Desde un columpio del parque, Ida, una pequeña de nueve años, observa el mundo al revés. Un mundo que para una niña de su edad, se ha puesto patas arriba. Se acaba de mudar junto a su familia a un barrio a las afueras de Oslo, es verano y sus vacaciones tendrán que discurrir allí junto a su hermana mayor Anna que padece un trastorno de autismo severo.
Pronto conocerá a otros niños del vecindario, con los que empezará a jugar, Aisha, que es pura bondad y Ben, un niño maltratado repleto de ira que expresa su dolor a través de la crueldad.
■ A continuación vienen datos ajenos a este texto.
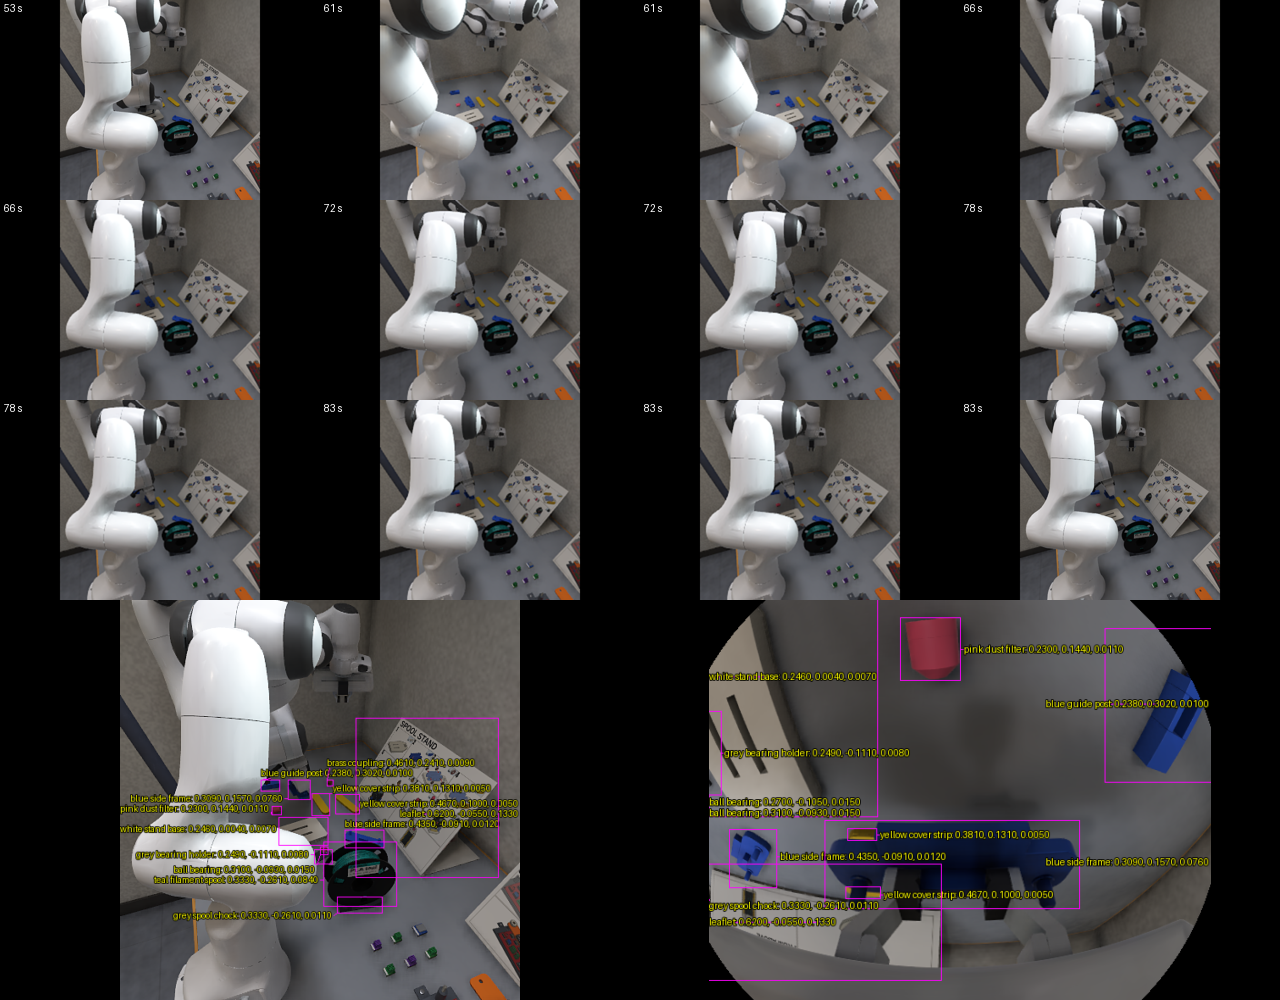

Ida no tardará en descubrir que ambos (Aisha y Ben) son diferentes y que al igual que su hermana, poseen poderes telequinéticos.
El noruego Eskil Vogt vuelve a trastear con las diferentes maneras que tenemos de entender el mundo, sobre la percepción de las cosas (de la misma manera que ya hizo con la ceguera en “Blind”) colocando la mirada del espectador a la altura de los ojos de su protagonista.
Realizando una película de terror psicológico que nos obliga a observar el mundo desde un punto de vista inocente y lleno de incertidumbres.
Haciéndonos pasear de la mano con Ida hacia un campo de juego que se adentra en el bosque, alejado de ese edificio colmena en el que habitan, un lugar en el que aprender a discernir lo bueno de lo malo. No pecaríamos de exagerados al afirmar que “The Innocents” podría plantar cara a “Déjame entrar”, aquel bellísimo y desgarrador cuento vampírico dirigido por Tomas Alfredson. Ambas juegan en la misma liga.
“The Innocents” trata principalmente de la comunicación. Sobre los diferentes modos que tenemos de comunicarnos y de cómo lo hacemos, con mayor o menor acierto, con los niños, con las personas que habitan dentro del espectro y del modo en que se comunican los niños entre si. Pero es también una película que habla del futuro, del cambio, de lo que está por venir, de la mutación vista cómo símbolo de avance y de las fases del aprendizaje. Al final, a pesar de su corrosivo, opresivo e inquietante tono pesadillesco repleto de crueldad, “The Innocents” no deja de ser una película optimista.
Lo que hace Eskil Vogt es dar toda una Master Class en cuanto a trabajo de dirección se refiere, valiéndose de su maestría para realizar una película de género misteriosa, sumamente elegante, cargada de lecturas y significados y con una labor en la dirección de actores realmente soberbia.
Todos los pequeños protagonistas están más que creíbles es sus respectivas interpretaciones repletas de verdad y realismo a pesar de ser una película que discurre por terreno fantástico. El film funciona a todos los niveles partiendo de una premisa clásica dentro del género (“El Pueblo de los Malditos” de Carpenter podría ser un claro referente) pero aportando un buen poso de profundidad al mismo, planteando una serie de dilemas morales que invitan al espectador a reflexionar sobre el origen del mal y que nos mantiene pegados, casi sin poder pestañear, a la butaca durante todo el metraje.
Se estrenó a concurso durante el pasado Festival de Sitges, dónde si en vez de una Mención Especial se hubiera alzado con el primer premio nadie se hubiera sorprendido, porque estamos ante un cine de alto nivel, empapado como pocos de una atmósfera de tonos grises, de tufillo a clase media, terrorífica, perturbadora, que reflexiona desde el extrarradio sobre cómo plantar cara a la atrocidad en ese momento de la vida en el que aún estamos dando forma a nuestra personalidad, modelando la persona adulta que seremos mañana.